See Opportunity Where Others See Risk
ID Analytics’ credit risk solutions let you make smarter lending decisions, with a more complete view into consumer behavior that helps to grow your business without growing losses. By pairing traditional credit data with powerfully alternative insights from the wireless, banking and sub-prime markets, Credit Optics enables smarter more predictive credit decisions across the customer lifecycle. Unlock the potential of alternative credit data through solutions built to respect consumer transparency and grow your business with confidence.
- Alternative Credit Data — Credit Optics® Full Spectrum
- Synthetic Identity — Credit Optics® Intentional Misuse
- Acquisition — Credit Optics® Prescreen
- Risk Assessment — ID Score® Action
- Credit Optics® Portfolio Management
Credit Risk Solutions†
Credit Optics Full Spectrum (COFS)† draws from the unique blend of traditional and alternative consumer credit data in the ID Network® to inject new, predictive information into existing credit bureau and custom models. The result is an improved understanding of consumer credit risk that helps credit issuers and lenders see opportunity where others simply see risk. COFS looks at traditional and alternative credit data to predict the likelihood of a customer ending up 90 days past due or charging-off within 12 months. By evaluating non-traditional activities like wireless, sub-prime loan and alternative payment applications, COFS gives a more complete credit assessment for nearly every U.S. consumer.

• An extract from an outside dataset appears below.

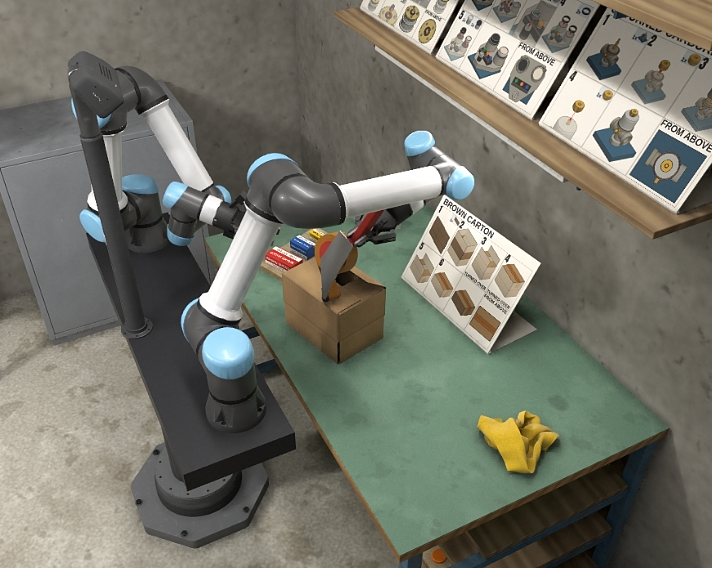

Credit Optics Intentional Misuse is an FCRA-governed risk assessment which predicts the likelihood that an applicant intends to misuse the credit or solution they are applying for. The solution targets one of the more challenging loss drivers in lending – credit abuse. By focusing on intent, Credit Optics Intentional Misuse is able to identify a wide-range of behaviors, including synthetic identity, first party fraud, first pay default, and bust-out. Designed for enterprises who view, and wish to tackle, synthetics as a credit abuse problem. Enterprises who view synthetics as an identity fraud problem, please visit our Fraud Risk Management page.

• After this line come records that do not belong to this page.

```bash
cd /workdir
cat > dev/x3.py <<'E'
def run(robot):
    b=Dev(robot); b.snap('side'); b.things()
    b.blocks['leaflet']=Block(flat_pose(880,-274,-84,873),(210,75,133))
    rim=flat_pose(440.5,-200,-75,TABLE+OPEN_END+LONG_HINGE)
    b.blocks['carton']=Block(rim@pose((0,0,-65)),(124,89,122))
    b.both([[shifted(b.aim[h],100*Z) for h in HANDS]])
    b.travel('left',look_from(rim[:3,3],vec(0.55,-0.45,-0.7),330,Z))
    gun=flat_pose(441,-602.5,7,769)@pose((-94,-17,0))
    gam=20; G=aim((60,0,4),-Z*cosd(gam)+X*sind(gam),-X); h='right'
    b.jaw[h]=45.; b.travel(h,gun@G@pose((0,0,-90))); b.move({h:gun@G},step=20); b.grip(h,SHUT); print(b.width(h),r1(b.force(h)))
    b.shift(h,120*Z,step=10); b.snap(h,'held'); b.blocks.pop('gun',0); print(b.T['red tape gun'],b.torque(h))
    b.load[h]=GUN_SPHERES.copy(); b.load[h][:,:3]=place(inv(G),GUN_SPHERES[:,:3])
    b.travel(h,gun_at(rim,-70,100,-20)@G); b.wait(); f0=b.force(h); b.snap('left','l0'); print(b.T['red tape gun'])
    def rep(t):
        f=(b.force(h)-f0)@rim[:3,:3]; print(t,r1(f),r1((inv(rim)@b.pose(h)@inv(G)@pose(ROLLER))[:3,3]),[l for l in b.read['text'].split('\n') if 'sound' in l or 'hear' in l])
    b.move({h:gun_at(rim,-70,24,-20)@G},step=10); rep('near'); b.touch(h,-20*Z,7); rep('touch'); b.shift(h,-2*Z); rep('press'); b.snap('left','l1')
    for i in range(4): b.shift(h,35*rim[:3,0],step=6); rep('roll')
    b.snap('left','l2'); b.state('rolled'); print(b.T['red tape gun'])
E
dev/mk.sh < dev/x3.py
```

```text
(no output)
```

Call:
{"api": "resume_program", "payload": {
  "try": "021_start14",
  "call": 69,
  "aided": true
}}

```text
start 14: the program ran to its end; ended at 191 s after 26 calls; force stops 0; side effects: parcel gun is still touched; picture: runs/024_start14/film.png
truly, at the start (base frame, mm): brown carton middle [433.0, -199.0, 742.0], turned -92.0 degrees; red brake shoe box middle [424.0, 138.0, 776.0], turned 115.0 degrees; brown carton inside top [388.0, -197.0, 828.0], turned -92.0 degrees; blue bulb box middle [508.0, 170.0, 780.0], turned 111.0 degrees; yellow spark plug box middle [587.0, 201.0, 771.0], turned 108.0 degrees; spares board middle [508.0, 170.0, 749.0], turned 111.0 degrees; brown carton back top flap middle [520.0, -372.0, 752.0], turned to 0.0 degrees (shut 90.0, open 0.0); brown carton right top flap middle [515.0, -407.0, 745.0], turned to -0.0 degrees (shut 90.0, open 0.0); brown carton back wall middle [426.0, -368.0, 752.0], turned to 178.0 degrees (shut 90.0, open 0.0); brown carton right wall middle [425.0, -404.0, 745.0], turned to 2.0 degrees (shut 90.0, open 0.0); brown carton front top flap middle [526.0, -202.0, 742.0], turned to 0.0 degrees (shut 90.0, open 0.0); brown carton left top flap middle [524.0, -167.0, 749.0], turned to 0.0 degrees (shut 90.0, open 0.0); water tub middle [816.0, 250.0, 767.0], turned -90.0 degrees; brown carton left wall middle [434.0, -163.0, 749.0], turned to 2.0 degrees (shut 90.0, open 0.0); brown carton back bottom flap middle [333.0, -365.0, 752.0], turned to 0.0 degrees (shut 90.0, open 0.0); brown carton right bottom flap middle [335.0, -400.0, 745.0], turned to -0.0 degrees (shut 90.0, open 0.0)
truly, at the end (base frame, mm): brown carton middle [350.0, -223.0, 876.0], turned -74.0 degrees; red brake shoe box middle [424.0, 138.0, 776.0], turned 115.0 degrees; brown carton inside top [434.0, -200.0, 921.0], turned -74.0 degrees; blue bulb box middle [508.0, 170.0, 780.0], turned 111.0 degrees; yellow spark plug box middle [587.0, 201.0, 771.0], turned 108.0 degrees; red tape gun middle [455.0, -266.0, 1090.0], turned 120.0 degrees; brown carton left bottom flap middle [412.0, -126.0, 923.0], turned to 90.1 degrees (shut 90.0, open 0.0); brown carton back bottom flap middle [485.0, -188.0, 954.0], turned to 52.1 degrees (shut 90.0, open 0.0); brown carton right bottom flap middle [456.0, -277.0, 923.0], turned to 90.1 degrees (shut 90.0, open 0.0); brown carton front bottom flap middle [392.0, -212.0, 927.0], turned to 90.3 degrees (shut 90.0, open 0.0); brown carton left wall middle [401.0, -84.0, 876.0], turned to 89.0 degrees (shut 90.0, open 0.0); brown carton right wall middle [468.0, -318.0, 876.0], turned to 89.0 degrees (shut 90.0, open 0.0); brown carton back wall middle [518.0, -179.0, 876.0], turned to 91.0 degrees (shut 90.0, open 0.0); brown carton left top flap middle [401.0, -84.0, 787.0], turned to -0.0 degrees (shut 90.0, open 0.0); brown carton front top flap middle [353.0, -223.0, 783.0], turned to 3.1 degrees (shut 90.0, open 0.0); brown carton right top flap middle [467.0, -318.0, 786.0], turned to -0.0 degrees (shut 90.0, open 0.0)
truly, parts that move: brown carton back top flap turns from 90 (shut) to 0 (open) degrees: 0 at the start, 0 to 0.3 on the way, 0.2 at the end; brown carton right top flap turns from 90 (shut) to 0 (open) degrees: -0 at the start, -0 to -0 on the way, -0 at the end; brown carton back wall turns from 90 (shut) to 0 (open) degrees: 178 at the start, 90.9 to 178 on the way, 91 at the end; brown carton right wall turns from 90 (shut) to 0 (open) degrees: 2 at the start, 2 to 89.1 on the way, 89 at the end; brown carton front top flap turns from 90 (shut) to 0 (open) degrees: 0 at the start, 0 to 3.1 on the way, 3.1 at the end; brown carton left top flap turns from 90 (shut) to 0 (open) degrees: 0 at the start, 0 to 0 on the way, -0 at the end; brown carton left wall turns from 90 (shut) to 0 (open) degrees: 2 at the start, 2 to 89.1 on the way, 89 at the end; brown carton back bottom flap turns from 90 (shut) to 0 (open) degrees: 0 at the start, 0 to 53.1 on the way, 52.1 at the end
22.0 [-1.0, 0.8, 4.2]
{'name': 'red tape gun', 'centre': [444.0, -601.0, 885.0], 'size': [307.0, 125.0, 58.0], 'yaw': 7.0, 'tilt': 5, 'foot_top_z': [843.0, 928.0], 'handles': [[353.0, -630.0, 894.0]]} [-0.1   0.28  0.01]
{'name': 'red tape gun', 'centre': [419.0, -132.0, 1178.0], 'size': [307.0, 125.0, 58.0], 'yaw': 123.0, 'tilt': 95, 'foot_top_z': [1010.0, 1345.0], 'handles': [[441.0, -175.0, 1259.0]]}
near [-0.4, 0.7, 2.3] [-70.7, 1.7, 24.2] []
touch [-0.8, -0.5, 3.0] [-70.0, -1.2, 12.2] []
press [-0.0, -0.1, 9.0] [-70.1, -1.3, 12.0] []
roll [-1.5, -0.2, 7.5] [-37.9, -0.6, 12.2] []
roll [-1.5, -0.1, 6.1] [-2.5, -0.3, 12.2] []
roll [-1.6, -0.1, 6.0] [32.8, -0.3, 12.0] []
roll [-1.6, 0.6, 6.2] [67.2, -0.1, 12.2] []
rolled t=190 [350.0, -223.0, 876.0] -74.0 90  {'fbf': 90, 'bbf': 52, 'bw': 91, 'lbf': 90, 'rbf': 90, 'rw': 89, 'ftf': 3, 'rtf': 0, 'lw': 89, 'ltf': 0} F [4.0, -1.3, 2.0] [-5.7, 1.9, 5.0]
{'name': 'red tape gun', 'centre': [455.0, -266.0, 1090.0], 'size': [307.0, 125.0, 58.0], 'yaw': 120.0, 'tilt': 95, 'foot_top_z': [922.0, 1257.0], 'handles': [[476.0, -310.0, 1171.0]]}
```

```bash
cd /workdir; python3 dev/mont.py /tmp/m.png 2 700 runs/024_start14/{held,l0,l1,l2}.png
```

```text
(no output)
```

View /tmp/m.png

Credit Optics Prescreen† predicts the likelihood of a prospect ending up 90 days delinquent or charging-off within 12 months. By utilizing a rich source of traditional and alternative data, Credit Optics Prescreen identifies prospects with the right balance of risk and propensity to respond, allowing you to grow both response and booking rates.
ID Score Action† provides an effective and adverse-actionable means of assessing risk designed with fair lending standards in mind.ID Score Action provides a powerful and differentiated perspective on credit risk that can deliver strong results as a stand-alone score, or as an enhancement to existing custom solutions. Once ID Score Action fully evaluates the consumer, low-scoring applications can be declined or extended restricted offers, while others may be quickly approved.
Credit Optics Portfolio Management† predicts the likelihood of a customer ending up 90 days delinquent or charging-off within 12 months. By incorporating non-traditional activities like wireless, sub-prime loan and alternative payment applications, Credit Optics Portfolio Management gives a more complete credit assessment.